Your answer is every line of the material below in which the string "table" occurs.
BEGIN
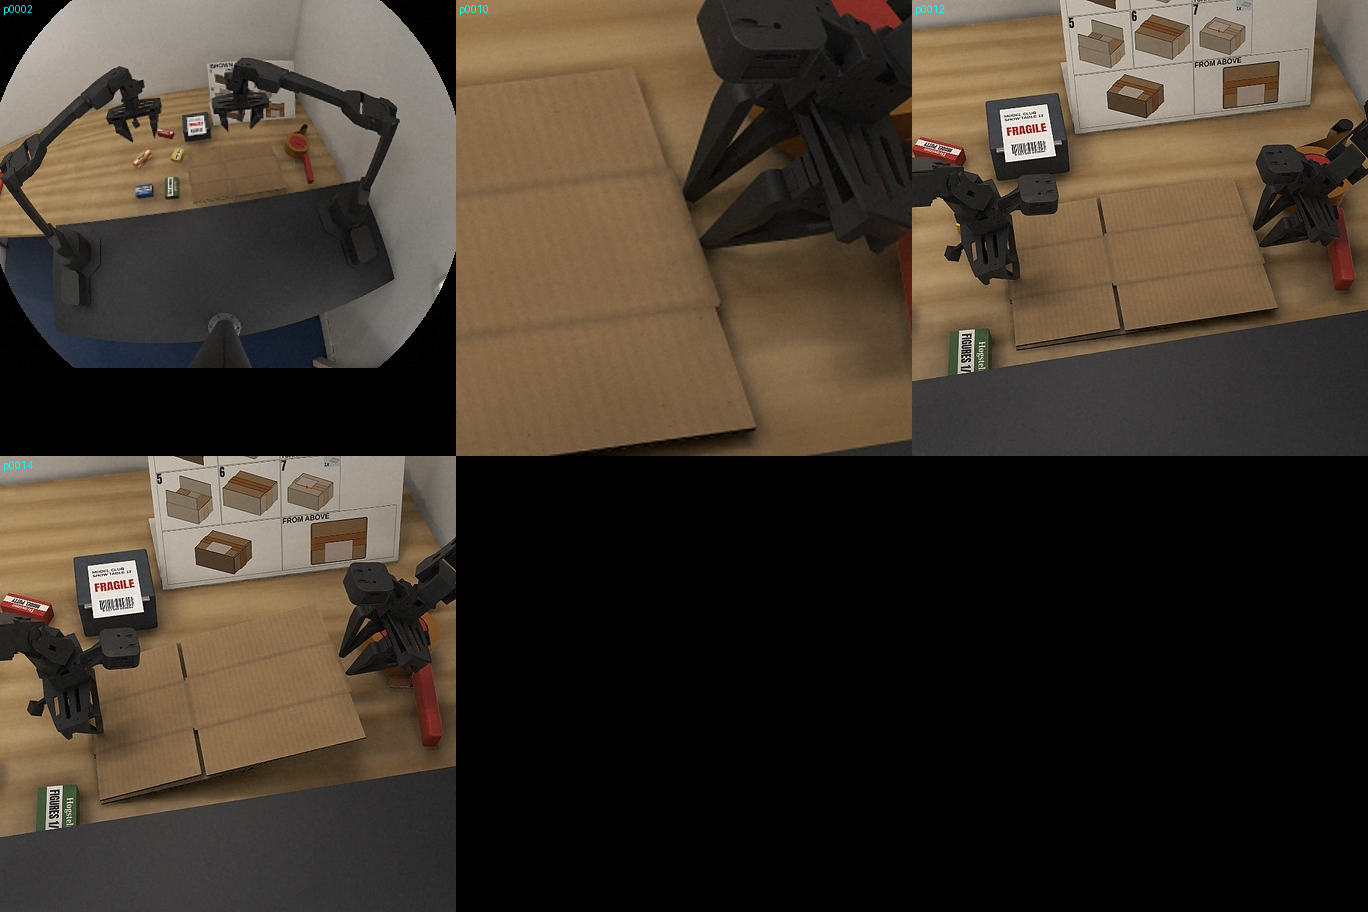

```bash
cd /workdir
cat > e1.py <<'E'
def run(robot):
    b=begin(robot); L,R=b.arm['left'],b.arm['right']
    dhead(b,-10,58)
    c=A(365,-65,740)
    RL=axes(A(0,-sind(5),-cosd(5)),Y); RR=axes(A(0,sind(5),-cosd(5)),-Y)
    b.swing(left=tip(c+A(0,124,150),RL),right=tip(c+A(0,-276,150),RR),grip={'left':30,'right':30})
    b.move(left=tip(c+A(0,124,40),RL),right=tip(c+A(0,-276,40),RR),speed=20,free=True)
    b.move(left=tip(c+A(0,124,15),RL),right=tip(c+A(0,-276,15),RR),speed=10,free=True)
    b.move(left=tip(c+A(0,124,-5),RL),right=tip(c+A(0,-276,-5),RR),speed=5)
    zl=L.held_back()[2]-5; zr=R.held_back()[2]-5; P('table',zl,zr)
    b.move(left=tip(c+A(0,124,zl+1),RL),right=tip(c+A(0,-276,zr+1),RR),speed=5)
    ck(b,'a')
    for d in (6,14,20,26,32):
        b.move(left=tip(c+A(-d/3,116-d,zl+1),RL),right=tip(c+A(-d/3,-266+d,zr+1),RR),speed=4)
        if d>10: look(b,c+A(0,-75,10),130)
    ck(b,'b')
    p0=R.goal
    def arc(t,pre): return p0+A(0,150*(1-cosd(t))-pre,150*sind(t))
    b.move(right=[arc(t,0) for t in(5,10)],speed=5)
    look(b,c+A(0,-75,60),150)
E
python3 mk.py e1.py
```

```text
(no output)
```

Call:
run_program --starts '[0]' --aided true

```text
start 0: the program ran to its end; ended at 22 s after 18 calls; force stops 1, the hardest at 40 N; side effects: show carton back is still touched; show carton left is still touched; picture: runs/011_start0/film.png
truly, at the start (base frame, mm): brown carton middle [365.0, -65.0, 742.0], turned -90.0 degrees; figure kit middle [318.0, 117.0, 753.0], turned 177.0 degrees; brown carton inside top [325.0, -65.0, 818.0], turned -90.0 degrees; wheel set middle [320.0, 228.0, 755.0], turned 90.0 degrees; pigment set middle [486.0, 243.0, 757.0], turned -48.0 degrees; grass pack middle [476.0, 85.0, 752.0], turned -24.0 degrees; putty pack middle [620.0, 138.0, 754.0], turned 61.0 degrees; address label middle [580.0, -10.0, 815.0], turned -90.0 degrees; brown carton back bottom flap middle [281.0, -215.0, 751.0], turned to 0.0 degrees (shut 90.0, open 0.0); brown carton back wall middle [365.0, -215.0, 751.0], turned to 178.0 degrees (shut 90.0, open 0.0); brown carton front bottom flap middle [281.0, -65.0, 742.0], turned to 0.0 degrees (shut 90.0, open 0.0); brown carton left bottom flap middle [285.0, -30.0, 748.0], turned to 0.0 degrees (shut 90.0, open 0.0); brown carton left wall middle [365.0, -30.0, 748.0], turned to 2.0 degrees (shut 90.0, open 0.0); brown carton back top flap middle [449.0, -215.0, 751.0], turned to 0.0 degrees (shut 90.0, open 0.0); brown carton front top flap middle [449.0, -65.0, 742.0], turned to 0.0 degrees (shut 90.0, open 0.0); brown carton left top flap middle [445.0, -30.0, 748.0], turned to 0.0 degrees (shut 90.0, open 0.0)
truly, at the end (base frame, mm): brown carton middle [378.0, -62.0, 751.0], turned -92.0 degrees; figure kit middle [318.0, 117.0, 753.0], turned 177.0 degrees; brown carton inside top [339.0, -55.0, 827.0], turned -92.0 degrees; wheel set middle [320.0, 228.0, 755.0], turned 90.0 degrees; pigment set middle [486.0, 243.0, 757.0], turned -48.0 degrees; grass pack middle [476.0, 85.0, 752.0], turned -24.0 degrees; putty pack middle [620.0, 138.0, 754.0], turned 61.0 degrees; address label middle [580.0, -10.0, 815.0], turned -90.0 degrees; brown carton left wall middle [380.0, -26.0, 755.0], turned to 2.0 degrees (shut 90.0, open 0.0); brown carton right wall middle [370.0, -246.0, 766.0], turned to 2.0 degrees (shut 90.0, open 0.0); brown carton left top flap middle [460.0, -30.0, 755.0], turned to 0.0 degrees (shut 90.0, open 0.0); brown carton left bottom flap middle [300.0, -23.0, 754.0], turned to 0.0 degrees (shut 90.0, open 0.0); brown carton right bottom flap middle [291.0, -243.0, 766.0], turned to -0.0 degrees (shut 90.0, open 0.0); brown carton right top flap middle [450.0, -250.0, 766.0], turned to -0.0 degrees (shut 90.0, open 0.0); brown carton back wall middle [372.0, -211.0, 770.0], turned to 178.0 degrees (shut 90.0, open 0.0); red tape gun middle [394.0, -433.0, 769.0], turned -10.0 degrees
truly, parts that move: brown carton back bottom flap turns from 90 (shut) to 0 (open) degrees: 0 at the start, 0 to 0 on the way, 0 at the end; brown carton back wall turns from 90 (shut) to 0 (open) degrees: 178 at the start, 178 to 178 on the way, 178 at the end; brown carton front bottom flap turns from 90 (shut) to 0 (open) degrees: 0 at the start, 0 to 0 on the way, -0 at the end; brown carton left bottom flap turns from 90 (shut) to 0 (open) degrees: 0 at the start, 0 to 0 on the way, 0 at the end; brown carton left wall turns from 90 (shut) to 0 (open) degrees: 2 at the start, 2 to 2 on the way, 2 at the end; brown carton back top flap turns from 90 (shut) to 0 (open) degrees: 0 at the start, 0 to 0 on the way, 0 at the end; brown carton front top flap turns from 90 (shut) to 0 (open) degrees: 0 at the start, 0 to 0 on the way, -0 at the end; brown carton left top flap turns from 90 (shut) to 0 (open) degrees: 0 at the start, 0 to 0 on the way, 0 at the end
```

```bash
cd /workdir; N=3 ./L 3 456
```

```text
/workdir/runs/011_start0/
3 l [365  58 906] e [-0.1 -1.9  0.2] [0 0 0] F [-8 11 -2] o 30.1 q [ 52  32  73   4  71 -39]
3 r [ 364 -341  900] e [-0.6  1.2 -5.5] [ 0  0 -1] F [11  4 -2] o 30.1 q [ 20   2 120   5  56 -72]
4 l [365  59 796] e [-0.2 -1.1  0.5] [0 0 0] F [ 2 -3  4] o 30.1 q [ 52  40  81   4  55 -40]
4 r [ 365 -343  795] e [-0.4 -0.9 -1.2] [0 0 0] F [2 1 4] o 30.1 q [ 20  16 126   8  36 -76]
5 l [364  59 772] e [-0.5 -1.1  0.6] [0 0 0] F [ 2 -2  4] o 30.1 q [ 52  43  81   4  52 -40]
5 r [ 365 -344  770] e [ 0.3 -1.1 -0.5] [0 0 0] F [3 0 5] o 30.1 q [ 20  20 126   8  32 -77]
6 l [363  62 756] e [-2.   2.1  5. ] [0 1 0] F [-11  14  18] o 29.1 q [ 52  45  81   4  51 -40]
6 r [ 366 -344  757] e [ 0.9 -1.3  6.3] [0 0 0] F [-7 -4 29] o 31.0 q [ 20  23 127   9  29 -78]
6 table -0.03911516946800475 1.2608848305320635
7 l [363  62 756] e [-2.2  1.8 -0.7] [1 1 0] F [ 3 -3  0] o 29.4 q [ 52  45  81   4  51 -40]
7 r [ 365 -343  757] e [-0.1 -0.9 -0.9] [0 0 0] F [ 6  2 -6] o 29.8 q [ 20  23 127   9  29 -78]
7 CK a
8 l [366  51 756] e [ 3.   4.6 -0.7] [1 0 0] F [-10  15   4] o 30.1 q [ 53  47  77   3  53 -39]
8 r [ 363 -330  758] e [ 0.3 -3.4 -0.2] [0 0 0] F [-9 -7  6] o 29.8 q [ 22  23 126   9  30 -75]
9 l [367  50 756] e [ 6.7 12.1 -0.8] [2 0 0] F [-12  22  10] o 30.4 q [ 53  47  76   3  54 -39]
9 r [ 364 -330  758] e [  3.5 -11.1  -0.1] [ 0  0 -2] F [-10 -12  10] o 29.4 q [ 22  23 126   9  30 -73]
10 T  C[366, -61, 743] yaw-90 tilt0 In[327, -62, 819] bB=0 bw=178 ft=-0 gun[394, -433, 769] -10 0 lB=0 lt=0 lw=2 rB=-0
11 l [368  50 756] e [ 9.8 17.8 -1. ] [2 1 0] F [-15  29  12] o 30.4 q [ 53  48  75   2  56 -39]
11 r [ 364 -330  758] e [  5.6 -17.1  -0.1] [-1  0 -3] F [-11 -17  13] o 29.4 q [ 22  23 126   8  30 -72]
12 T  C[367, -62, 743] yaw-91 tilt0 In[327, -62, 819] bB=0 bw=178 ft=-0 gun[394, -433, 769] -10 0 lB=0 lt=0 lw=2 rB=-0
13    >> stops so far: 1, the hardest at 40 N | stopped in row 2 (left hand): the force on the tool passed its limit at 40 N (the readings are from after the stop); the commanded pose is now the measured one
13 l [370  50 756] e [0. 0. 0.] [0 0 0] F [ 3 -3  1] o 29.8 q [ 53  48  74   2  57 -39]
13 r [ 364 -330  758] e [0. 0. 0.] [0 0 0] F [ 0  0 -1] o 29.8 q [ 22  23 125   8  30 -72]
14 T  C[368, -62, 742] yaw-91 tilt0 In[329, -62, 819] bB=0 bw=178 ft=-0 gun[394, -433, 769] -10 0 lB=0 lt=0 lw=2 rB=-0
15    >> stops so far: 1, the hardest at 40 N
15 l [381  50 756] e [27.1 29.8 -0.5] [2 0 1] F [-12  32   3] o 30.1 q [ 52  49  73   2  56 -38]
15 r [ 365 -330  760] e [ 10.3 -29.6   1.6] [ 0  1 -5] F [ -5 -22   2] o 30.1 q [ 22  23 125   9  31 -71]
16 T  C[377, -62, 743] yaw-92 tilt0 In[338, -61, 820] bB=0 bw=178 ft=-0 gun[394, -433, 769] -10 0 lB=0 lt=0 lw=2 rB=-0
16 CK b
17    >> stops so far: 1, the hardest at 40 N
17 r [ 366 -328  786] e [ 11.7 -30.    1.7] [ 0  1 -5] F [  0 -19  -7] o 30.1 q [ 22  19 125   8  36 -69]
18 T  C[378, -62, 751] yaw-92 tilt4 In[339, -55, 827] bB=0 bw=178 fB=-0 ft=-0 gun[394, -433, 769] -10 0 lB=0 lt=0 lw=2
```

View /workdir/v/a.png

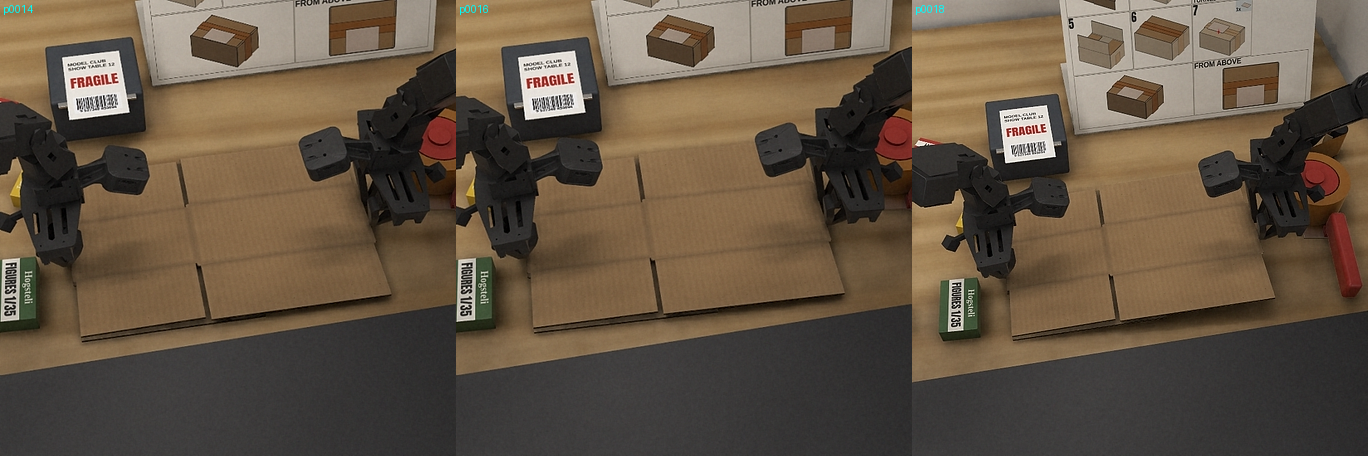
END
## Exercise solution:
    zl=L.held_back()[2]-5; zr=R.held_back()[2]-5; P('table',zl,zr)
6 table -0.03911516946800475 1.2608848305320635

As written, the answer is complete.